Die Beklagte beantragt,
das Urteil des Sozialgerichts Hamburg vom 6. Februar 2012 aufzuheben und die Klage abzuweisen.
Die Klägerin beantragt,
die Berufung zurückzuweisen.
Sie hält das angefochtene Urteil für zutreffend und trägt vor, es sei nicht richtig, dass sich die Versicherten an den im Gesetz ausdrücklich genannten Orten jeweils nur zeitweise aufhielten. Vielmehr seien "Betreute Wohnformen" schon lange keine ambulanten Leistungen mehr, sondern würden im Sinne der Eingliederungshilfe als stationäre Unterbringung angesehen, da die Betreuten eine umfassende Leistung erhielten. Durch den Aufenthalt im J. sollten die Bewohner nach einer Obdachlosigkeit befähigt werden, wieder ein normales Leben zu führen. Dies könne wenige Monate oder aber auch Jahre dauern. Damit sei das J. in dieser Zeit das häusliche Umfeld der Bewohner. Mit einer stationären Unterbringung in einem Krankenhaus oder Pflegeheim, die der Gesetzgeber habe vermeiden wollen, habe dies aber nichts zu tun, denn das Personal habe keinerlei Pflegekenntnisse, sondern überwiegend einen sozialpädagogischen Hintergrund. Die Bewohner hätten eigene Zimmer mit Privatsphäre. Folge man der Auffassung der Beklagten, führe dies zu einer verstärkten Einweisung in Krankenhäuser oder Kurzzeitpflegeeinrichtungen, um dem behandlungsbedürftigen Zustand der Bewohner, die häufig "Obdachlosenkrankheiten" (offene Füße, Mangelerscheinungen, Schizophrenie) hätten, adäquat zu begegnen. Dies habe der Gesetzgeber aber gerade vermeiden wollen.
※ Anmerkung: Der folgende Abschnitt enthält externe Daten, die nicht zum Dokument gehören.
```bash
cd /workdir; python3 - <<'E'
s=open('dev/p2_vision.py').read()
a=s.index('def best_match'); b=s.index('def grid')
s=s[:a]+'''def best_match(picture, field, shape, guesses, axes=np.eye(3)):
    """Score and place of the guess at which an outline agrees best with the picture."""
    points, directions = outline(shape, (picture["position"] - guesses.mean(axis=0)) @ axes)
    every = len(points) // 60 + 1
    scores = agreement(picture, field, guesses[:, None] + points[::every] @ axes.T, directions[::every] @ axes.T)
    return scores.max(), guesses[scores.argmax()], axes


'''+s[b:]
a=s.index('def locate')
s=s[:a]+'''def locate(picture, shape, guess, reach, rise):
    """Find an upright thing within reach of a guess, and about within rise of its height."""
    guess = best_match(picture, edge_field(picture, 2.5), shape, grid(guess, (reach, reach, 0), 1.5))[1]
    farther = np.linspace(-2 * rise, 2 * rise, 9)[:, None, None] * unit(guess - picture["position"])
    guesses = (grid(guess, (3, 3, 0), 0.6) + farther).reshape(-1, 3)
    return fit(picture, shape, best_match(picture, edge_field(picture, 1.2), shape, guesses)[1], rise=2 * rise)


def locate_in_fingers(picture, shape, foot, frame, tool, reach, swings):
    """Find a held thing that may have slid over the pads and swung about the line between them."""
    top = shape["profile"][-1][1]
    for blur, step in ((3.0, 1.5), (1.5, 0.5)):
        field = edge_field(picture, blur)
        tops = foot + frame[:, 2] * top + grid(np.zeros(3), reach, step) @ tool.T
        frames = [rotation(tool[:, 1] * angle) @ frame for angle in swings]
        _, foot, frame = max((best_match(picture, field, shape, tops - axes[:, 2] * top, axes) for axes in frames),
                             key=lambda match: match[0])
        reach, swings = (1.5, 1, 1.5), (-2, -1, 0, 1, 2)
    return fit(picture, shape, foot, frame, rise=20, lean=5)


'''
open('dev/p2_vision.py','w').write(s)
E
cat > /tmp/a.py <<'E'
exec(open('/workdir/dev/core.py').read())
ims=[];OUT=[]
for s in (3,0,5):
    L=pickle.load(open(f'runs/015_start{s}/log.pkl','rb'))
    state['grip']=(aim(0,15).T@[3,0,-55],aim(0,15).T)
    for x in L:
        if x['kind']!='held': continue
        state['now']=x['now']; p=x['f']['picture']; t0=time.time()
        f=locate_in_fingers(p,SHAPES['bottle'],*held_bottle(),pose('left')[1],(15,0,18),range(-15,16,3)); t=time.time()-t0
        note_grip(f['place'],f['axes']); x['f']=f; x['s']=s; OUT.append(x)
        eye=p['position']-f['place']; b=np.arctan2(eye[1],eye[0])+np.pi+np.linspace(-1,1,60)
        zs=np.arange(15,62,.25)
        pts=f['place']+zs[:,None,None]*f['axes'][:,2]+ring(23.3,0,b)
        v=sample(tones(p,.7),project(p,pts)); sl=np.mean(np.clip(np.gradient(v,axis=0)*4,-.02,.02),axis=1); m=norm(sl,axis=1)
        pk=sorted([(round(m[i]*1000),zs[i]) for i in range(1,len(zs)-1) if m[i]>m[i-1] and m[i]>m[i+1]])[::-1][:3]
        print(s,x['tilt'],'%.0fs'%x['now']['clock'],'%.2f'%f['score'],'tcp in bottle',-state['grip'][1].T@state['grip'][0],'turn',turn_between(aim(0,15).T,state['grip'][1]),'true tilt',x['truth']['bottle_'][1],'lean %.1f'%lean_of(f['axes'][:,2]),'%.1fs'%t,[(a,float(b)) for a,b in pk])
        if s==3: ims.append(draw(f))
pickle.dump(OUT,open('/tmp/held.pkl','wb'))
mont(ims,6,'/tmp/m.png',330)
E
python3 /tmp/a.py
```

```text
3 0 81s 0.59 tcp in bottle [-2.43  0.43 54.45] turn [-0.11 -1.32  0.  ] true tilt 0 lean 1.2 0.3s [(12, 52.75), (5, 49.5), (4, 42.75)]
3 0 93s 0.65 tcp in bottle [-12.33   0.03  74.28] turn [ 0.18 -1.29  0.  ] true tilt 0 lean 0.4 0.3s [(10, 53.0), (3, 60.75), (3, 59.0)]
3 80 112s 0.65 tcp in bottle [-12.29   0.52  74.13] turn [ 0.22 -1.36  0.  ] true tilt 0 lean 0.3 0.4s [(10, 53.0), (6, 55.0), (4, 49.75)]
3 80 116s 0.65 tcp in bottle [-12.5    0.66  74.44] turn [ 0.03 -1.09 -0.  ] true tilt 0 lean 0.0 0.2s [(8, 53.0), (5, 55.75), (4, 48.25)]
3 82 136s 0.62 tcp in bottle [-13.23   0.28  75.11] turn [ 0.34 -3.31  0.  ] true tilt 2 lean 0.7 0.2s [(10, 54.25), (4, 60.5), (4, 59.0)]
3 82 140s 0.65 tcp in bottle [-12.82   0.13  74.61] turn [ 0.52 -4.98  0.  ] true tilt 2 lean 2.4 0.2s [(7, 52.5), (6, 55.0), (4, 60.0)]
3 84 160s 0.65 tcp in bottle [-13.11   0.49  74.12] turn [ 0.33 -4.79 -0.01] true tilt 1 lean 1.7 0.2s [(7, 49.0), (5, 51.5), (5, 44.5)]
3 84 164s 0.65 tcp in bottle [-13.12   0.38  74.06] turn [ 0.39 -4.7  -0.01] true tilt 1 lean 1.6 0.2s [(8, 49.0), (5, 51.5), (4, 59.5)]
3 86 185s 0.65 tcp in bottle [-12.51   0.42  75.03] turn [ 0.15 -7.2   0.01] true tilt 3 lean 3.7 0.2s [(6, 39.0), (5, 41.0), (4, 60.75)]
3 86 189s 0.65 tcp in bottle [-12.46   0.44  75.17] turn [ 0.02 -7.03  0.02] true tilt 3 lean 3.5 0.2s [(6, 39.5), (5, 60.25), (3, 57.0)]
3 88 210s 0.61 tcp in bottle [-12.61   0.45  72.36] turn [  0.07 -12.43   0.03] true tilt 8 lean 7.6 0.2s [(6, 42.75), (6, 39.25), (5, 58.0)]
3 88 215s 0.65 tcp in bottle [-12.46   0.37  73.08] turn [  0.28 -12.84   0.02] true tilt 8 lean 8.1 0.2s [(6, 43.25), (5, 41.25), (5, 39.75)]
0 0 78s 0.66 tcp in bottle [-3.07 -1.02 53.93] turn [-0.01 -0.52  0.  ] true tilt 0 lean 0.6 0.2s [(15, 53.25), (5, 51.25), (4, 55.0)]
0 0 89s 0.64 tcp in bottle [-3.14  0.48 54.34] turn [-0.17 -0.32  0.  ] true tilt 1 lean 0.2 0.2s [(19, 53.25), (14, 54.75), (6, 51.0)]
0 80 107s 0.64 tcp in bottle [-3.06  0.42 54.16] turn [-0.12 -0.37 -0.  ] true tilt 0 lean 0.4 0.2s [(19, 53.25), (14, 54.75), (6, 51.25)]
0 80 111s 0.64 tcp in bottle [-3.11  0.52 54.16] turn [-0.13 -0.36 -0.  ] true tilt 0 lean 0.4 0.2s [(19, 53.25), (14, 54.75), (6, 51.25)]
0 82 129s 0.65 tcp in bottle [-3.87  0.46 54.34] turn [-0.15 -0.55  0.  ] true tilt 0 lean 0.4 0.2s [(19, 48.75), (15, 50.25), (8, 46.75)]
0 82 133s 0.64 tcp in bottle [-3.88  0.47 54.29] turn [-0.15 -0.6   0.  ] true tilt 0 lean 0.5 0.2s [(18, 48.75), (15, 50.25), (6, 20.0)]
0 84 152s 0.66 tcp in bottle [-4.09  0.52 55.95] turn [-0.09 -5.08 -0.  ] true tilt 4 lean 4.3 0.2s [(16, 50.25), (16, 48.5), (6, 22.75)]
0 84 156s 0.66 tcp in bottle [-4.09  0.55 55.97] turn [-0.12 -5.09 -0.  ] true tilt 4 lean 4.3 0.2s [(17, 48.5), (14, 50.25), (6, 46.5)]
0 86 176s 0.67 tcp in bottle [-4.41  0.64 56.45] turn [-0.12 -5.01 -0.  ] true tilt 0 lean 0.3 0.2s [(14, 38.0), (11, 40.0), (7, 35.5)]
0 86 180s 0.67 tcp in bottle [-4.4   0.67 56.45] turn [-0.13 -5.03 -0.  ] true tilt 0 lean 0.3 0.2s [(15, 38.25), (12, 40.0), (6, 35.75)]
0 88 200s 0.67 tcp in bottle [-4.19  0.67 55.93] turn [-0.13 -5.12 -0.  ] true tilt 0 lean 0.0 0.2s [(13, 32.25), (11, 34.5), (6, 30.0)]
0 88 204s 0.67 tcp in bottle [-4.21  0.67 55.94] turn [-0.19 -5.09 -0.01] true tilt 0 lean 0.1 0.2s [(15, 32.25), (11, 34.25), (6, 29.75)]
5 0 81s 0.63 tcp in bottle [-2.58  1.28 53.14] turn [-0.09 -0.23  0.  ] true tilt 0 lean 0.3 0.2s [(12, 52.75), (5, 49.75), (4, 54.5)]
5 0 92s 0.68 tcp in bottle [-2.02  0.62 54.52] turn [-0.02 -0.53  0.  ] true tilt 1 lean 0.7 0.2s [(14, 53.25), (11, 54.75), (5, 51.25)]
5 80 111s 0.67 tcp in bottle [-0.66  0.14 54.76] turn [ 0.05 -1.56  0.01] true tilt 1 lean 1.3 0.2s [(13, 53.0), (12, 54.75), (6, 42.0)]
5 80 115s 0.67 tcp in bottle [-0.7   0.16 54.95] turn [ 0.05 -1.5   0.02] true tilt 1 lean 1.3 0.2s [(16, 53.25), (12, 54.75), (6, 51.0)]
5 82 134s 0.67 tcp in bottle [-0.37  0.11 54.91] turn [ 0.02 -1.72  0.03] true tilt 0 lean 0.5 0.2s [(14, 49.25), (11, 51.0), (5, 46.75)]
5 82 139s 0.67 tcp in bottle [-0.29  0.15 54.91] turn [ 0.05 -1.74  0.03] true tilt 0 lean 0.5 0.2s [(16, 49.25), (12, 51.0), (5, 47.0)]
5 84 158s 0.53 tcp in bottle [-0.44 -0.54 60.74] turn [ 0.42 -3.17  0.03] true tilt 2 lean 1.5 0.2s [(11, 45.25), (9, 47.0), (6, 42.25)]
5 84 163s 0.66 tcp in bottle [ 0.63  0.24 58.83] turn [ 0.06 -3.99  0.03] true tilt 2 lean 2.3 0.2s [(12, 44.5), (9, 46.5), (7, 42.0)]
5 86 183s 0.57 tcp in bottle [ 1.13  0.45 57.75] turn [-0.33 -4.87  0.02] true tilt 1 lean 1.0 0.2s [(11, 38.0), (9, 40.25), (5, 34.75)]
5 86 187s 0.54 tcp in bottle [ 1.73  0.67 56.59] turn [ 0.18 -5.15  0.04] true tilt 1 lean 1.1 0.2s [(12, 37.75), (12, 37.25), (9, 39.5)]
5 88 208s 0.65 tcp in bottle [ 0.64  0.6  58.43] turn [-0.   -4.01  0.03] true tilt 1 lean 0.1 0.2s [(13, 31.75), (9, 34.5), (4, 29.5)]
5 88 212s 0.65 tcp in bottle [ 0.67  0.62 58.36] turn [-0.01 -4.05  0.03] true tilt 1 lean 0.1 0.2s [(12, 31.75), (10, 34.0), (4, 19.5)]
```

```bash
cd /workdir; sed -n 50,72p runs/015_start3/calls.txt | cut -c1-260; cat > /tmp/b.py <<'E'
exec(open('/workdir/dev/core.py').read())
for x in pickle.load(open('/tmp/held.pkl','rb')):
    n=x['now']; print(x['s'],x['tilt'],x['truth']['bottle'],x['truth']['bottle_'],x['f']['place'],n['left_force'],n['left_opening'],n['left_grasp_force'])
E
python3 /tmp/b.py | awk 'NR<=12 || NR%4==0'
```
Die Beigeladene hat keine Anträge gestellt und keine Stellungnahme abgegeben.
Wegen der weiteren Einzelheiten des Sachverhalts wird auf den Inhalt der Prozessakte sowie auf die in der Sitzungsniederschrift aufgeführten Akten und Unterlagen Bezug genommen.
Entscheidungsgründe:
Die statthafte, form- und fristgerecht eingelegte und auch sonst zulässige Berufung (§§ 143, 151 Sozialgerichtsgesetz – SGG) ist nicht begründet, denn das Sozialgericht hat die Beklagte zu Recht verurteilt, der Klägerin ihre Aufwendungen für die häusliche Krankenpflege des Versicherten Martin Hasenkamp in der Zeit von Juni 2007 bis März 2009 zu erstatten.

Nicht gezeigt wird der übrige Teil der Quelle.